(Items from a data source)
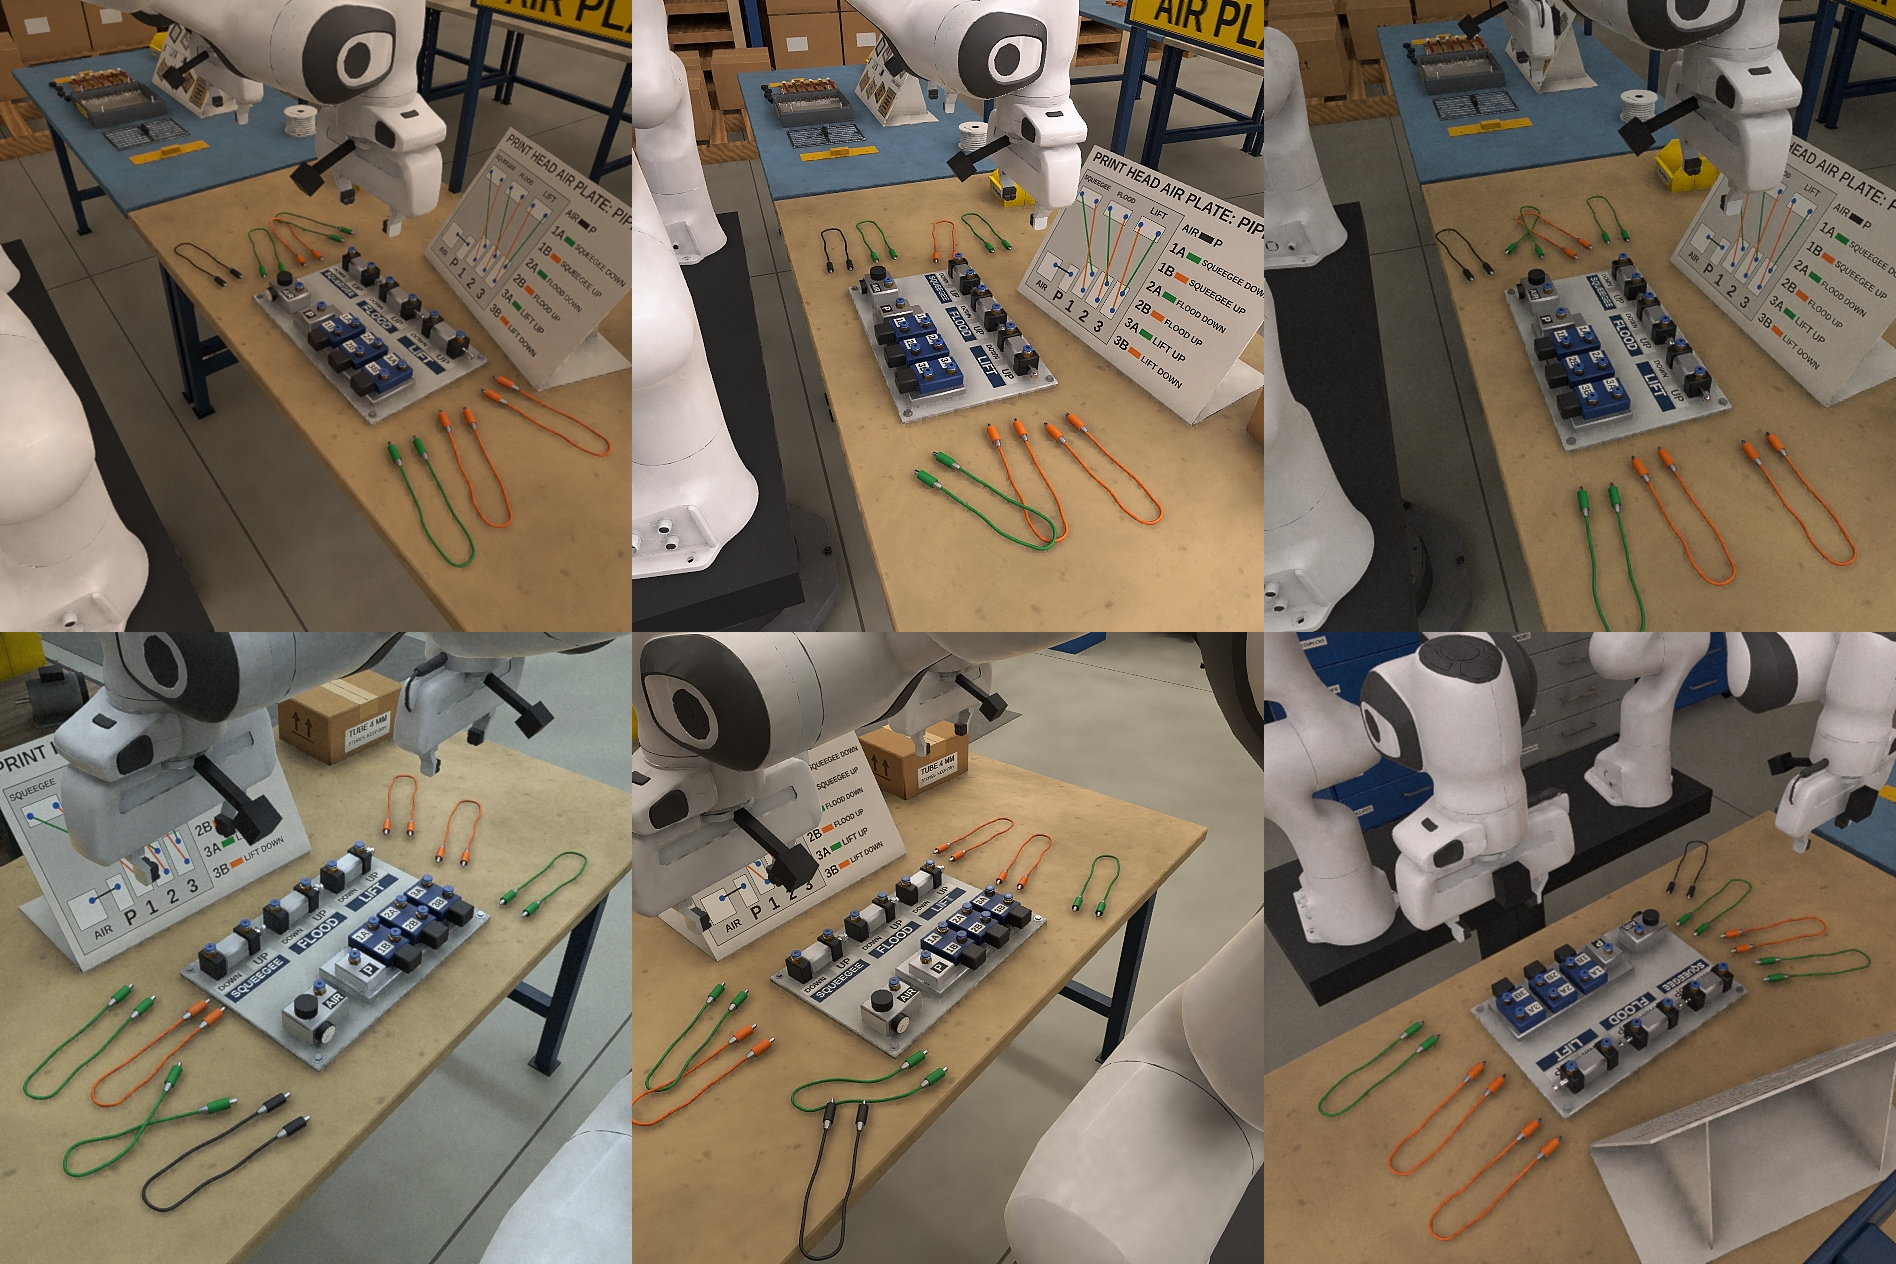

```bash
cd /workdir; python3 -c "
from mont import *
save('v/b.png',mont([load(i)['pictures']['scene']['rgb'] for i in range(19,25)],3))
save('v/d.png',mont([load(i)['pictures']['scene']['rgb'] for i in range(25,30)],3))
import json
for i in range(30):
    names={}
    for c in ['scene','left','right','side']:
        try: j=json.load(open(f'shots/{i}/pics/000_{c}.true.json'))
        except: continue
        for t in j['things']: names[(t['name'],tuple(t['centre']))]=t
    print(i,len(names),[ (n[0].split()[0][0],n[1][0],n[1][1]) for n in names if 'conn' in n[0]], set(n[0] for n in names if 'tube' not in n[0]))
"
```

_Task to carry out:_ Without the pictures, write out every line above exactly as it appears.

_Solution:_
```bash
cd /workdir; python3 -c "
from mont import *
save('v/b.png',mont([load(i)['pictures']['scene']['rgb'] for i in range(19,25)],3))
save('v/d.png',mont([load(i)['pictures']['scene']['rgb'] for i in range(25,30)],3))
import json
for i in range(30):
    names={}
    for c in ['scene','left','right','side']:
        try: j=json.load(open(f'shots/{i}/pics/000_{c}.true.json'))
        except: continue
        for t in j['things']: names[(t['name'],tuple(t['centre']))]=t
    print(i,len(names),[ (n[0].split()[0][0],n[1][0],n[1][1]) for n in names if 'conn' in n[0]], set(n[0] for n in names if 'tube' not in n[0]))
"
```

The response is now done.